Better to Beg Forgiveness-ARC by Michael Z. Williamson


  Through the grounds, through a hole in the wall. He'd cringed when Aramis and Bart had blown that gaping wound in his pride and property, but it made sense. Nor was it his palace now, and might not be ever again, but it was dispensable if he could get to safety and get a message out.

  He had no idea how they'd navigated the wandering mob. Weed, liquor, other intoxicants filled the crowd and the air. Men milled aimlessly, shuffled, argued with one another, themselves, and the empty air. Occasional fights turned to brawls, as did minor brushes because someone's honor was offended. Then there were the actual gangs and tribal contingents, armed and colorful and looking to fight.

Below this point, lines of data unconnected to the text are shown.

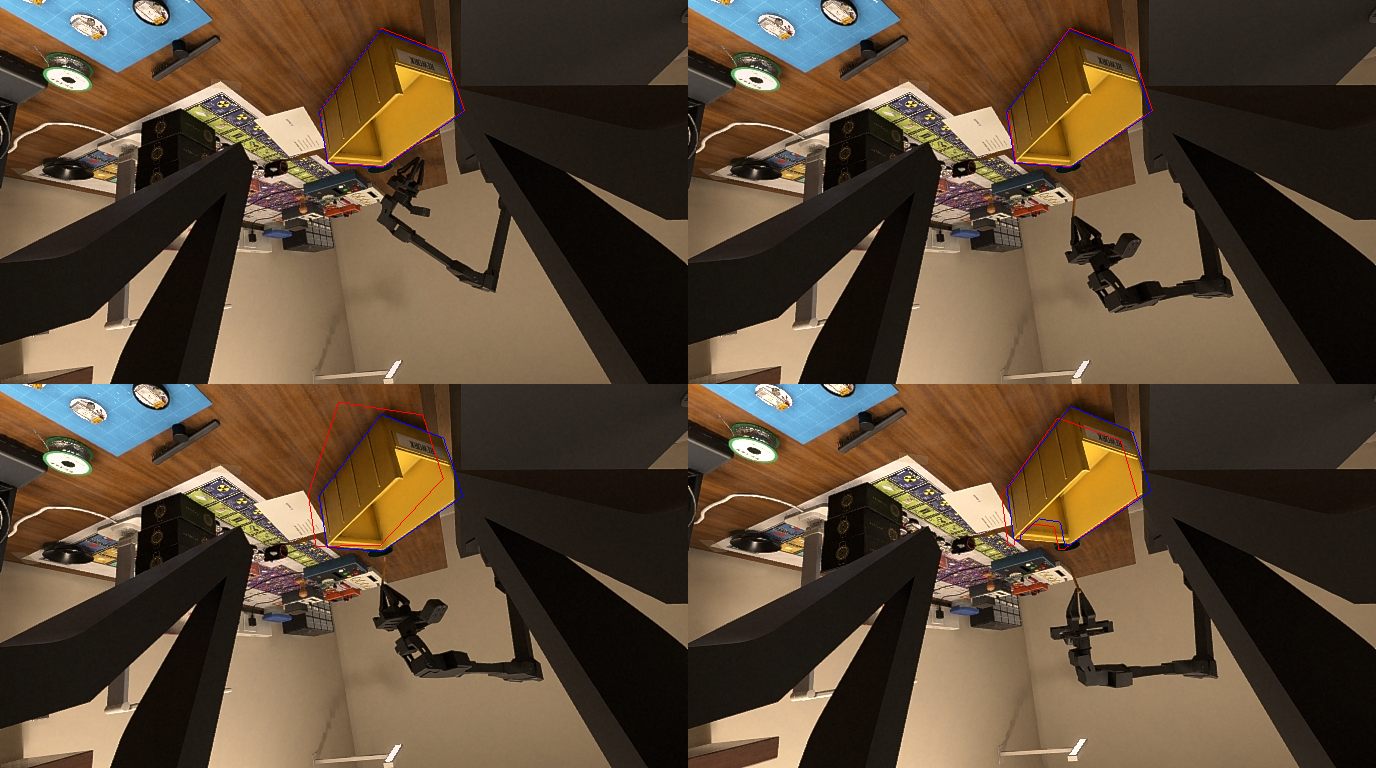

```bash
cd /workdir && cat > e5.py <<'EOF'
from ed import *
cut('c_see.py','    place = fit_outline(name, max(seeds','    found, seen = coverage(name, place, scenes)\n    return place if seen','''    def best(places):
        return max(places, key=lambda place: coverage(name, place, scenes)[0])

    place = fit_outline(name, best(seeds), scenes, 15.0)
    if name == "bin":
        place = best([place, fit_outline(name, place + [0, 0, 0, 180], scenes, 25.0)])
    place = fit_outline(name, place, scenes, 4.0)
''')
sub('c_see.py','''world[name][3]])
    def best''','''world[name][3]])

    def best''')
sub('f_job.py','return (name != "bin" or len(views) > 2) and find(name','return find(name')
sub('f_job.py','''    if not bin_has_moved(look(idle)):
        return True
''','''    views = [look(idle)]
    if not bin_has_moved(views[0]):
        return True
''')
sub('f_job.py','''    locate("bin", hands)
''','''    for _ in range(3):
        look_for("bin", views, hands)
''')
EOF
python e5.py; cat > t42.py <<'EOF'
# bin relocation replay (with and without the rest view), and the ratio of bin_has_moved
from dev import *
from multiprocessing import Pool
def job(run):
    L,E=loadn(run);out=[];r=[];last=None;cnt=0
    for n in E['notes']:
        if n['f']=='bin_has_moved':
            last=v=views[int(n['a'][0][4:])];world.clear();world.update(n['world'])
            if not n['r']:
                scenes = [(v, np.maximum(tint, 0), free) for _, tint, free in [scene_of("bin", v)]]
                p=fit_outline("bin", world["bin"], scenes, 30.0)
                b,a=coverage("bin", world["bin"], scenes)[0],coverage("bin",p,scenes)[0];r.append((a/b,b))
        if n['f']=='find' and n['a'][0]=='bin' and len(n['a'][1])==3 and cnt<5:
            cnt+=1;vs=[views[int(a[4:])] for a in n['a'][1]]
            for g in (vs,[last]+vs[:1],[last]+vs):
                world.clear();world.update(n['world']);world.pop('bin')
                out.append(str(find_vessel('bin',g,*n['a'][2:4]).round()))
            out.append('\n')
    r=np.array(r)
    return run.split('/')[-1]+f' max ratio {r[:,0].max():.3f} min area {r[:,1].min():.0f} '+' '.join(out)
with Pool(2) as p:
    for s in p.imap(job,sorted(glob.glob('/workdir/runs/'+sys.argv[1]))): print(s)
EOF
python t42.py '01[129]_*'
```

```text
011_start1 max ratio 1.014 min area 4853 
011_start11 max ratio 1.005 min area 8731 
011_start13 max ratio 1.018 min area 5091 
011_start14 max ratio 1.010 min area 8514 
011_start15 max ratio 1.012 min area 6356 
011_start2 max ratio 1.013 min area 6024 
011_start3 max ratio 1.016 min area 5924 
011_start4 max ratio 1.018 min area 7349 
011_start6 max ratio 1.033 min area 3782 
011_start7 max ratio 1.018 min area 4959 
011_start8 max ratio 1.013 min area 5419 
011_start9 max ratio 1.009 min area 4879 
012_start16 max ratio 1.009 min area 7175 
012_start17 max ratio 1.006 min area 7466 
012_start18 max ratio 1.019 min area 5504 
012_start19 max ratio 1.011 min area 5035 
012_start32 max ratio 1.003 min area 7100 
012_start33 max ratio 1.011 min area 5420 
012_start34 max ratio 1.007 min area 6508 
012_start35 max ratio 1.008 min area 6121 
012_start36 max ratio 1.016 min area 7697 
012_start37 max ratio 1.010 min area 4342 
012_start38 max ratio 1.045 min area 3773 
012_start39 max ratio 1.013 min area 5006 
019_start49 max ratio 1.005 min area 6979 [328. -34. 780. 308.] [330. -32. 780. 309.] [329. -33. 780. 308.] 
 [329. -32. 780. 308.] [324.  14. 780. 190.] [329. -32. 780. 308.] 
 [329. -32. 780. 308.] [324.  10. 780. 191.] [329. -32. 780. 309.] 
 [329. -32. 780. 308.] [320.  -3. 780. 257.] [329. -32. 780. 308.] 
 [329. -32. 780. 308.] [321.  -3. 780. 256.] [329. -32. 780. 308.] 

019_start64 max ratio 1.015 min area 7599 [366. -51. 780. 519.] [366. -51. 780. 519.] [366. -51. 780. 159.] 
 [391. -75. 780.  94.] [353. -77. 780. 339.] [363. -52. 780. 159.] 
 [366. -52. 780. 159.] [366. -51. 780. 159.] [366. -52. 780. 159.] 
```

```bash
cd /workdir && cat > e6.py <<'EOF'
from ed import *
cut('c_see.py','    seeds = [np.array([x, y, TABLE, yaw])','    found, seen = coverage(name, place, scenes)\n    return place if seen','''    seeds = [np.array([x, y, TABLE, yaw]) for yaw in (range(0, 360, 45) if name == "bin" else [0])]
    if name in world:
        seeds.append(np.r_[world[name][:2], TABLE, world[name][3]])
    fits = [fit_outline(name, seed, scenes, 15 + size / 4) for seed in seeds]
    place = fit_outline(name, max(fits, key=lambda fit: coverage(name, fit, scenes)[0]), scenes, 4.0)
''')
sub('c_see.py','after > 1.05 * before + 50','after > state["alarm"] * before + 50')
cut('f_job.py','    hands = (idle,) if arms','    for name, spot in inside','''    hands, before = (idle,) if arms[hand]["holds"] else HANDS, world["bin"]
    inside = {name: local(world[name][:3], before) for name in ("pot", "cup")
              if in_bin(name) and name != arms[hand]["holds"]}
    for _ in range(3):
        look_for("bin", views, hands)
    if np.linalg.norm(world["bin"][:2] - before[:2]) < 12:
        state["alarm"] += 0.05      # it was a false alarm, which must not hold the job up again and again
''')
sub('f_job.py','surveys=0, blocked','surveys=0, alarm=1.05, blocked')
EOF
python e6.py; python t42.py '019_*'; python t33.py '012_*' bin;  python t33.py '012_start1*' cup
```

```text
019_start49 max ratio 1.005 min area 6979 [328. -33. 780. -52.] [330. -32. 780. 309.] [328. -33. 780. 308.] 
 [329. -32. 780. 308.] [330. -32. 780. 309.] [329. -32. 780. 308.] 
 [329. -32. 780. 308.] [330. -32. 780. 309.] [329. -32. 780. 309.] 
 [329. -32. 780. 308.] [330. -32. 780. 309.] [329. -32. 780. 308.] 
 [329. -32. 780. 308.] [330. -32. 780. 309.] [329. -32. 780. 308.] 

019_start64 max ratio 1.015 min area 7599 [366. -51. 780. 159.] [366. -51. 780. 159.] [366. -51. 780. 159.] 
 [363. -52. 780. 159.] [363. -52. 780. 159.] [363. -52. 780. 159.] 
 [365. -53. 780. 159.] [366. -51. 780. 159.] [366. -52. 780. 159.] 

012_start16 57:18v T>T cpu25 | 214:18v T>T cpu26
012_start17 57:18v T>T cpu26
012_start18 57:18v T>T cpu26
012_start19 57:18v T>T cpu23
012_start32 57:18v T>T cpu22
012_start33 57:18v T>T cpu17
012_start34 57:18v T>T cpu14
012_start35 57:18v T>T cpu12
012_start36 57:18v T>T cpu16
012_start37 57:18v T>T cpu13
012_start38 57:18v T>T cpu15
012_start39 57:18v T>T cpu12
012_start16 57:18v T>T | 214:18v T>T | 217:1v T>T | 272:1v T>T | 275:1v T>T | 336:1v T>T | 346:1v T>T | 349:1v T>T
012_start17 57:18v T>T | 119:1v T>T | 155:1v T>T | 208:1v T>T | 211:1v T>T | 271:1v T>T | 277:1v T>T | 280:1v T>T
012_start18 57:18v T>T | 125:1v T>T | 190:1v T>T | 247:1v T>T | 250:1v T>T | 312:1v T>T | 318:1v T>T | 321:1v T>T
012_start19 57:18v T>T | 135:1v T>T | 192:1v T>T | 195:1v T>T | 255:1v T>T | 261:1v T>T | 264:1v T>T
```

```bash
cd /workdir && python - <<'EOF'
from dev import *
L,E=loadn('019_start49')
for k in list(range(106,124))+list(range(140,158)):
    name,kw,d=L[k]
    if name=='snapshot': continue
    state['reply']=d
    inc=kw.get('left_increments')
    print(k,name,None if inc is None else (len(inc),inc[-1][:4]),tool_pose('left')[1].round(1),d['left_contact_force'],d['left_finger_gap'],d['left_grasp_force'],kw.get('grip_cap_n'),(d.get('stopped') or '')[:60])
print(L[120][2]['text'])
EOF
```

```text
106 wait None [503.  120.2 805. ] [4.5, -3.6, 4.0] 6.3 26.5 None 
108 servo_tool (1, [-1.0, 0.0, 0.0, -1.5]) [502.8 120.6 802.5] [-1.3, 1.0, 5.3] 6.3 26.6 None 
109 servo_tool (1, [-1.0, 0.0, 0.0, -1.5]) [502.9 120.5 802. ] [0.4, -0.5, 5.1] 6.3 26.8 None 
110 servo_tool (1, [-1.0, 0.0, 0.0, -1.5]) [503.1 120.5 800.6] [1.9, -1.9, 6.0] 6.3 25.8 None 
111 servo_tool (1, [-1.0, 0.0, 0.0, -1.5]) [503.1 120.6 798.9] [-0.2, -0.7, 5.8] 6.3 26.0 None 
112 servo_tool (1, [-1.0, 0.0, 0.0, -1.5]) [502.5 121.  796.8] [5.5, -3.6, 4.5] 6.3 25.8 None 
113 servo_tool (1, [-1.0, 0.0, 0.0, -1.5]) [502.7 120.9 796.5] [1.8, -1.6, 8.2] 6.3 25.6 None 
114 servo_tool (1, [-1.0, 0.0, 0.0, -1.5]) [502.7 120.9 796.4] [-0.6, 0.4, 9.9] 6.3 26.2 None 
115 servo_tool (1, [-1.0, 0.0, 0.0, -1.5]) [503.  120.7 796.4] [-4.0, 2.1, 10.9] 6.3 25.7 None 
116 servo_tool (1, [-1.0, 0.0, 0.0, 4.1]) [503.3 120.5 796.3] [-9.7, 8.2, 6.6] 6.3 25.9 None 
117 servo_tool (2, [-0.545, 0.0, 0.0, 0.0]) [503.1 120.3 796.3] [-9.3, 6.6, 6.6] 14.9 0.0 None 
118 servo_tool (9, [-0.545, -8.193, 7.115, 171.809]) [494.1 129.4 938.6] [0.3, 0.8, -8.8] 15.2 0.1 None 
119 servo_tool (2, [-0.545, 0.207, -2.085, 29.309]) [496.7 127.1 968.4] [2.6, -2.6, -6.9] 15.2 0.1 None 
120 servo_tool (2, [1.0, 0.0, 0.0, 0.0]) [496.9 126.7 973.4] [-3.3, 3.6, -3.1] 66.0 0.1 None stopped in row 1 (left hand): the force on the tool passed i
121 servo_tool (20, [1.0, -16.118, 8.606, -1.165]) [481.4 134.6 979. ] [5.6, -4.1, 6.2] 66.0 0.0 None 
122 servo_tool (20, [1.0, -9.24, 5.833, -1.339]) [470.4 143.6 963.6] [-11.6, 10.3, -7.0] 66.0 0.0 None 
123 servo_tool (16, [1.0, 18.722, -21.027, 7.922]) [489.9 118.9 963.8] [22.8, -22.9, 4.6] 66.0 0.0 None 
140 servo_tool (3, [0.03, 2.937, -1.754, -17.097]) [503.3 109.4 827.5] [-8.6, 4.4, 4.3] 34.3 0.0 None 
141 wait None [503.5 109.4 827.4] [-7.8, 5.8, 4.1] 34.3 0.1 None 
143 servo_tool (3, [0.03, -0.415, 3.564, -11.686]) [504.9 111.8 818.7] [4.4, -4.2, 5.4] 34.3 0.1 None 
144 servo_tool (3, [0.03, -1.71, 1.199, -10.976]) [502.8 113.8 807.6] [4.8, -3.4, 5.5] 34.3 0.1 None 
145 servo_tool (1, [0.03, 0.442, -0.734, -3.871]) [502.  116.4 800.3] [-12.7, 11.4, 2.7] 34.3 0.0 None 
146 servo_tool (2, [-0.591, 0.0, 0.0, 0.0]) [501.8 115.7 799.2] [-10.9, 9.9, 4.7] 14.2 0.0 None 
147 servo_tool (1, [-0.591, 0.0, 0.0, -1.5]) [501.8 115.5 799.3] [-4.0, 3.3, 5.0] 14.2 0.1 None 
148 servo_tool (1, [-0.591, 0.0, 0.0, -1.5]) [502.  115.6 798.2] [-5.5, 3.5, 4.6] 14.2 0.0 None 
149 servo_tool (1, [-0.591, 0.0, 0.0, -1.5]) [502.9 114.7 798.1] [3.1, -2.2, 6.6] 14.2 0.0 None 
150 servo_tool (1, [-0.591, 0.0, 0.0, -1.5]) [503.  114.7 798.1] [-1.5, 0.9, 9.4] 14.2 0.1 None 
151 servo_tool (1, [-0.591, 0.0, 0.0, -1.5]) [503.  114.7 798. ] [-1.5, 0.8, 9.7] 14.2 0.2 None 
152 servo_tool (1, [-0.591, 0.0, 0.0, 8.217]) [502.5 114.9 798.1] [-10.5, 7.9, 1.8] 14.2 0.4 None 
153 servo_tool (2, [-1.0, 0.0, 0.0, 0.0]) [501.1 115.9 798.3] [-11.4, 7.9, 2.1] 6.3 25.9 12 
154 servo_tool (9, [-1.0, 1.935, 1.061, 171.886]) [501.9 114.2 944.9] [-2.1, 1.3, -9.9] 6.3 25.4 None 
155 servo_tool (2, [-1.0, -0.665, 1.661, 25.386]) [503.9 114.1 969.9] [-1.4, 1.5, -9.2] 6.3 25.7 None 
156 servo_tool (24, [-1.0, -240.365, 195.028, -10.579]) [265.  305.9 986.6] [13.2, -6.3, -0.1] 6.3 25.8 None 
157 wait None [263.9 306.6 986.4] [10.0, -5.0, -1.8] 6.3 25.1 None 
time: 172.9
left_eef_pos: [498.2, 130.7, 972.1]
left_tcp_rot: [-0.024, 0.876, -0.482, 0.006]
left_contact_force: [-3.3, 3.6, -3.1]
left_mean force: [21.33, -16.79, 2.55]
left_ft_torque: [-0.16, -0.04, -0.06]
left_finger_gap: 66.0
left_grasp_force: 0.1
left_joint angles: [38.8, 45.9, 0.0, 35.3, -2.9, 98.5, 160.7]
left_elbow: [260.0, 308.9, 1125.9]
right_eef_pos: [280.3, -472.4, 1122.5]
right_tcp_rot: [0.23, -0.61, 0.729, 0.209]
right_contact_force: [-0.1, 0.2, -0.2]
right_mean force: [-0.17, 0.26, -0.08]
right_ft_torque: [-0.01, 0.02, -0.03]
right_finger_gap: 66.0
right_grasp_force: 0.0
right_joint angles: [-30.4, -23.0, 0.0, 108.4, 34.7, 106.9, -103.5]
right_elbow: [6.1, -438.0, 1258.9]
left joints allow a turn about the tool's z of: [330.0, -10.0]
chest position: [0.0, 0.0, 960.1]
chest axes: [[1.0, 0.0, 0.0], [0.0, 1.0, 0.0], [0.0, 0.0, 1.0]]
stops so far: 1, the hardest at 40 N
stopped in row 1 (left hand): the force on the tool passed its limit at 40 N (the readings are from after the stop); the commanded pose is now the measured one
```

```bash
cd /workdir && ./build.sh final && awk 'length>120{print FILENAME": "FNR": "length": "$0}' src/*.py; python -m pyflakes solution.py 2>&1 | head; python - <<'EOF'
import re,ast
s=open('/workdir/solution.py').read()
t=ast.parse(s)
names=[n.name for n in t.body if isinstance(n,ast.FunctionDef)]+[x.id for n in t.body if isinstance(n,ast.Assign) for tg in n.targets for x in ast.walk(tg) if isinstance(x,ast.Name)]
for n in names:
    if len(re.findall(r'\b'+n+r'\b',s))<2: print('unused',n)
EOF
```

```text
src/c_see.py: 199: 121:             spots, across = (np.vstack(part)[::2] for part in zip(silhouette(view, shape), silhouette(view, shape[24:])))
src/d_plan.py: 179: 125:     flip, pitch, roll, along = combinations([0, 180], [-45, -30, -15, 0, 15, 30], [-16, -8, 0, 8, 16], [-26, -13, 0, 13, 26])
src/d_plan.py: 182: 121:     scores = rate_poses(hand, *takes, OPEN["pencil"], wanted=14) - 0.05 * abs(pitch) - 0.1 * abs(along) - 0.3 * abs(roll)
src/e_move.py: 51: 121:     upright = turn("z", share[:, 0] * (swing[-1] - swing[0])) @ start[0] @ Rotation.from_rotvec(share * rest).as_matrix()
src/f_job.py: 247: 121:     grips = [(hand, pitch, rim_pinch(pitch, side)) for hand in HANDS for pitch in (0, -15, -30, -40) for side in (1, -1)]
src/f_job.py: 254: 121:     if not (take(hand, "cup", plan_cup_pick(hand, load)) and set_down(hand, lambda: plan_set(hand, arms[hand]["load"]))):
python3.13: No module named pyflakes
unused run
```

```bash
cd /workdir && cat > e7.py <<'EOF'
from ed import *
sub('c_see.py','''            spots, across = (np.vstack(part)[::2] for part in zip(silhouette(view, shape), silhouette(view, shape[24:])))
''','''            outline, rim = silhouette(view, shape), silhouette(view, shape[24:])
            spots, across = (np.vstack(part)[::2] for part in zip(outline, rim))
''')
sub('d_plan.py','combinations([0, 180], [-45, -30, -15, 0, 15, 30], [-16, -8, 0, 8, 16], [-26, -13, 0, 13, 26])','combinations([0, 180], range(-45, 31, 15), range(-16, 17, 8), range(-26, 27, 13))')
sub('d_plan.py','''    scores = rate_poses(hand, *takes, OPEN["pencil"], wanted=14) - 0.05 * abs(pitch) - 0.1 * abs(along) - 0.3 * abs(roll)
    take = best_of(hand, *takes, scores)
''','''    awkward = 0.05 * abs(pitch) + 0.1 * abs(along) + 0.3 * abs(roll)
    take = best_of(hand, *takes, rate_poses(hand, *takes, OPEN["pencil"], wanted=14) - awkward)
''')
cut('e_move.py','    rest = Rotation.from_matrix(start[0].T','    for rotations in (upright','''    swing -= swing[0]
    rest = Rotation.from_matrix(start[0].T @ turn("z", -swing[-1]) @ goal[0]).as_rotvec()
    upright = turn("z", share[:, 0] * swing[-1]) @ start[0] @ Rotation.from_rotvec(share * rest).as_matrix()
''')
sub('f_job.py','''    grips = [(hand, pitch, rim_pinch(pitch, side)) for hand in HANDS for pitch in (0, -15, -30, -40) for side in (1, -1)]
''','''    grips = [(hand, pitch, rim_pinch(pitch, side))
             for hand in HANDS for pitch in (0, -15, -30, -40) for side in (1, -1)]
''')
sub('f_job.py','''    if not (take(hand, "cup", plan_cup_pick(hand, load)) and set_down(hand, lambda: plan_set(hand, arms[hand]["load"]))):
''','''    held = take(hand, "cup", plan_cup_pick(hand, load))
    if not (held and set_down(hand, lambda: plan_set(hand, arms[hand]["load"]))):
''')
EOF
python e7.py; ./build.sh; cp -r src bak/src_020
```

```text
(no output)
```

  He should be shooting, damn it. He kept watching Alex for a signal that didn't come. The EPs and STs pointed their weapons occasionally, but did not fire, showing a level of control he found worthy of respect, because it matched the control he had to exercise when dealing with obnoxious elements whom he nevertheless needed favors from.

  He was amazed at how far they got before being noticed, how long it took for that notice to turn to recognition of them as (mostly) foreign and armed, and how long it was before that recognition turned to any kind of response.

  They were a kilometer into it, with Bishwanath's heart pounding in his chest and ears, adrenaline coursing in response to the exercise and the nearby gunfire, before any kind of activity was directed at them.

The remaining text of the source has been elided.